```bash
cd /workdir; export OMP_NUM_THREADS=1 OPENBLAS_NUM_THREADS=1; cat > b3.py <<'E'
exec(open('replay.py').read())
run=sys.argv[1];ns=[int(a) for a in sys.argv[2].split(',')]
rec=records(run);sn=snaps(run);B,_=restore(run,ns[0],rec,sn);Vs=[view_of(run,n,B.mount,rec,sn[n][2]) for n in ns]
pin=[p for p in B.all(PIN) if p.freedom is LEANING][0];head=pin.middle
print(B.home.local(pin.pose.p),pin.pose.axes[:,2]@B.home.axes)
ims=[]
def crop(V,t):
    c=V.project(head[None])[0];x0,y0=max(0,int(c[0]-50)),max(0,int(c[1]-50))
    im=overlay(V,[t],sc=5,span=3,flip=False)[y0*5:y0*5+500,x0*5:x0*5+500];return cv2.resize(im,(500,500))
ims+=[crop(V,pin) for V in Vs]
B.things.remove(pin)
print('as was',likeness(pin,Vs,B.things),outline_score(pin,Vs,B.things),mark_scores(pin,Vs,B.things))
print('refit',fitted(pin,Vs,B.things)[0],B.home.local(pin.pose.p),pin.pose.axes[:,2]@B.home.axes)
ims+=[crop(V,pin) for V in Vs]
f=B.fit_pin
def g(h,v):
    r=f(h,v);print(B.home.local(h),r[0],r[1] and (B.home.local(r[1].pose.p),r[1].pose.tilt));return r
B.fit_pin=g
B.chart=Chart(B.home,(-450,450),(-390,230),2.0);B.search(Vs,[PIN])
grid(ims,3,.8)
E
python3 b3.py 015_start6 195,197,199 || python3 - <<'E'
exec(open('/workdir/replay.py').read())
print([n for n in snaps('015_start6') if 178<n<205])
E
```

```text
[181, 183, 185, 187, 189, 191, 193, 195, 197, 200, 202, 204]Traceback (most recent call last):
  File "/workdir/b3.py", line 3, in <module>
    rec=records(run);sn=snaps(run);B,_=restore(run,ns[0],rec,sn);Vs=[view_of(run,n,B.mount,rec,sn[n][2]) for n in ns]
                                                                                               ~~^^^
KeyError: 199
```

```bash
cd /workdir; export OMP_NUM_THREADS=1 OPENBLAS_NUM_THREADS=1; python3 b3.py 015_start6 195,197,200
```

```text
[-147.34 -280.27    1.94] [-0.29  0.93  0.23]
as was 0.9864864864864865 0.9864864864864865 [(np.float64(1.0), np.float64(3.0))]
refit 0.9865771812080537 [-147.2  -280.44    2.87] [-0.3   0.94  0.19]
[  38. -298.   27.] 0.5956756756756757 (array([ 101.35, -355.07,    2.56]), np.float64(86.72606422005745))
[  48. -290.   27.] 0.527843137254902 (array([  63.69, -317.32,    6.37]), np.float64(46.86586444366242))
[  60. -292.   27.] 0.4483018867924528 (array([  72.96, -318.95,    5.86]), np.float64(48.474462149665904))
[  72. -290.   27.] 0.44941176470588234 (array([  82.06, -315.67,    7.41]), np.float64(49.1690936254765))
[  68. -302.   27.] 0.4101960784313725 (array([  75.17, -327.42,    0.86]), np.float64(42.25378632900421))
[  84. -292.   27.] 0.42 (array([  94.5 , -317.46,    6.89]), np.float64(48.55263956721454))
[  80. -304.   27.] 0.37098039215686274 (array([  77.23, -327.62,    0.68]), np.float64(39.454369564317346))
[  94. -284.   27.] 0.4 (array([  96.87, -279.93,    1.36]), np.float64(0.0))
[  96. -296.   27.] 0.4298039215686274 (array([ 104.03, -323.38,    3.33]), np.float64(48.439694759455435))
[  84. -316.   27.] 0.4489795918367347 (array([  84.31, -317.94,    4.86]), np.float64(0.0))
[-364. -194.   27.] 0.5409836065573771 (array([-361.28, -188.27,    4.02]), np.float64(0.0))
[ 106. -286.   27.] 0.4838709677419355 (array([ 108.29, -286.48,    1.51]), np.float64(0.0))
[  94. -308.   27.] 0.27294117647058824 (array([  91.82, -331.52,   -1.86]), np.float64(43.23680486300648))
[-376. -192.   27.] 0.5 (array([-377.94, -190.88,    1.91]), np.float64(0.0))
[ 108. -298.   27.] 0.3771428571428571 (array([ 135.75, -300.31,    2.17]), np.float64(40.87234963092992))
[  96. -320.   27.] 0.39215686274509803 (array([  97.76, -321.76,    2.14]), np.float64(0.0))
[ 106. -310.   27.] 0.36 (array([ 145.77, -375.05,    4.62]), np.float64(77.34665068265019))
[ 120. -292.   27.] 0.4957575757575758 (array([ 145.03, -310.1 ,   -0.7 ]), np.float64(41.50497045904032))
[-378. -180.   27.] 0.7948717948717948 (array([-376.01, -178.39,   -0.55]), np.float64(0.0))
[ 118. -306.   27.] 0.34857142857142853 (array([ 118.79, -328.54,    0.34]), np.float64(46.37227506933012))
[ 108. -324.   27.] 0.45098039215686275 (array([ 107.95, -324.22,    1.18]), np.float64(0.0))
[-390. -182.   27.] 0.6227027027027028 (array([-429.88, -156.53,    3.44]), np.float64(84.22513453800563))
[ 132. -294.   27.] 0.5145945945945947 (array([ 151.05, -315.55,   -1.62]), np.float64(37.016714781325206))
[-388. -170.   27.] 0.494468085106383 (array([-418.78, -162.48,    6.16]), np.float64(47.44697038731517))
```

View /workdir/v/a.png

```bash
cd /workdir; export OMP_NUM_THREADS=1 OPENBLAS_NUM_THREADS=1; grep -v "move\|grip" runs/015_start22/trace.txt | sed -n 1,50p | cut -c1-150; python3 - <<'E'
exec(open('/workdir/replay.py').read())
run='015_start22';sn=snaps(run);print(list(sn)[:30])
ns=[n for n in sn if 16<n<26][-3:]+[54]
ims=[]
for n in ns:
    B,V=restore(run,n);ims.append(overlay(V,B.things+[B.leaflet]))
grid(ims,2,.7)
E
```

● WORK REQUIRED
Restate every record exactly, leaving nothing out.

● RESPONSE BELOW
```bash
cd /workdir; export OMP_NUM_THREADS=1 OPENBLAS_NUM_THREADS=1; cat > b3.py <<'E'
exec(open('replay.py').read())
run=sys.argv[1];ns=[int(a) for a in sys.argv[2].split(',')]
rec=records(run);sn=snaps(run);B,_=restore(run,ns[0],rec,sn);Vs=[view_of(run,n,B.mount,rec,sn[n][2]) for n in ns]
pin=[p for p in B.all(PIN) if p.freedom is LEANING][0];head=pin.middle
print(B.home.local(pin.pose.p),pin.pose.axes[:,2]@B.home.axes)
ims=[]
def crop(V,t):
    c=V.project(head[None])[0];x0,y0=max(0,int(c[0]-50)),max(0,int(c[1]-50))
    im=overlay(V,[t],sc=5,span=3,flip=False)[y0*5:y0*5+500,x0*5:x0*5+500];return cv2.resize(im,(500,500))
ims+=[crop(V,pin) for V in Vs]
B.things.remove(pin)
print('as was',likeness(pin,Vs,B.things),outline_score(pin,Vs,B.things),mark_scores(pin,Vs,B.things))
print('refit',fitted(pin,Vs,B.things)[0],B.home.local(pin.pose.p),pin.pose.axes[:,2]@B.home.axes)
ims+=[crop(V,pin) for V in Vs]
f=B.fit_pin
def g(h,v):
    r=f(h,v);print(B.home.local(h),r[0],r[1] and (B.home.local(r[1].pose.p),r[1].pose.tilt));return r
B.fit_pin=g
B.chart=Chart(B.home,(-450,450),(-390,230),2.0);B.search(Vs,[PIN])
grid(ims,3,.8)
E
python3 b3.py 015_start6 195,197,199 || python3 - <<'E'
exec(open('/workdir/replay.py').read())
print([n for n in snaps('015_start6') if 178<n<205])
E
```

```text
[181, 183, 185, 187, 189, 191, 193, 195, 197, 200, 202, 204]Traceback (most recent call last):
  File "/workdir/b3.py", line 3, in <module>
    rec=records(run);sn=snaps(run);B,_=restore(run,ns[0],rec,sn);Vs=[view_of(run,n,B.mount,rec,sn[n][2]) for n in ns]
                                                                                               ~~^^^
KeyError: 199
```

```bash
cd /workdir; export OMP_NUM_THREADS=1 OPENBLAS_NUM_THREADS=1; python3 b3.py 015_start6 195,197,200
```

```text
[-147.34 -280.27    1.94] [-0.29  0.93  0.23]
as was 0.9864864864864865 0.9864864864864865 [(np.float64(1.0), np.float64(3.0))]
refit 0.9865771812080537 [-147.2  -280.44    2.87] [-0.3   0.94  0.19]
[  38. -298.   27.] 0.5956756756756757 (array([ 101.35, -355.07,    2.56]), np.float64(86.72606422005745))
[  48. -290.   27.] 0.527843137254902 (array([  63.69, -317.32,    6.37]), np.float64(46.86586444366242))
[  60. -292.   27.] 0.4483018867924528 (array([  72.96, -318.95,    5.86]), np.float64(48.474462149665904))
[  72. -290.   27.] 0.44941176470588234 (array([  82.06, -315.67,    7.41]), np.float64(49.1690936254765))
[  68. -302.   27.] 0.4101960784313725 (array([  75.17, -327.42,    0.86]), np.float64(42.25378632900421))
[  84. -292.   27.] 0.42 (array([  94.5 , -317.46,    6.89]), np.float64(48.55263956721454))
[  80. -304.   27.] 0.37098039215686274 (array([  77.23, -327.62,    0.68]), np.float64(39.454369564317346))
[  94. -284.   27.] 0.4 (array([  96.87, -279.93,    1.36]), np.float64(0.0))
[  96. -296.   27.] 0.4298039215686274 (array([ 104.03, -323.38,    3.33]), np.float64(48.439694759455435))
[  84. -316.   27.] 0.4489795918367347 (array([  84.31, -317.94,    4.86]), np.float64(0.0))
[-364. -194.   27.] 0.5409836065573771 (array([-361.28, -188.27,    4.02]), np.float64(0.0))
[ 106. -286.   27.] 0.4838709677419355 (array([ 108.29, -286.48,    1.51]), np.float64(0.0))
[  94. -308.   27.] 0.27294117647058824 (array([  91.82, -331.52,   -1.86]), np.float64(43.23680486300648))
[-376. -192.   27.] 0.5 (array([-377.94, -190.88,    1.91]), np.float64(0.0))
[ 108. -298.   27.] 0.3771428571428571 (array([ 135.75, -300.31,    2.17]), np.float64(40.87234963092992))
[  96. -320.   27.] 0.39215686274509803 (array([  97.76, -321.76,    2.14]), np.float64(0.0))
[ 106. -310.   27.] 0.36 (array([ 145.77, -375.05,    4.62]), np.float64(77.34665068265019))
[ 120. -292.   27.] 0.4957575757575758 (array([ 145.03, -310.1 ,   -0.7 ]), np.float64(41.50497045904032))
[-378. -180.   27.] 0.7948717948717948 (array([-376.01, -178.39,   -0.55]), np.float64(0.0))
[ 118. -306.   27.] 0.34857142857142853 (array([ 118.79, -328.54,    0.34]), np.float64(46.37227506933012))
[ 108. -324.   27.] 0.45098039215686275 (array([ 107.95, -324.22,    1.18]), np.float64(0.0))
[-390. -182.   27.] 0.6227027027027028 (array([-429.88, -156.53,    3.44]), np.float64(84.22513453800563))
[ 132. -294.   27.] 0.5145945945945947 (array([ 151.05, -315.55,   -1.62]), np.float64(37.016714781325206))
[-388. -170.   27.] 0.494468085106383 (array([-418.78, -162.48,    6.16]), np.float64(47.44697038731517))
```

View /workdir/v/a.png

```bash
cd /workdir; export OMP_NUM_THREADS=1 OPENBLAS_NUM_THREADS=1; grep -v "move\|grip" runs/015_start22/trace.txt | sed -n 1,50p | cut -c1-150; python3 - <<'E'
exec(open('/workdir/replay.py').read())
run='015_start22';sn=snaps(run);print(list(sn)[:30])
ns=[n for n in sn if 16<n<26][-3:]+[54]
ims=[]
for n in ns:
    B,V=restore(run,n);ims.append(overlay(V,B.things+[B.leaflet]))
grid(ims,2,.7)
E
```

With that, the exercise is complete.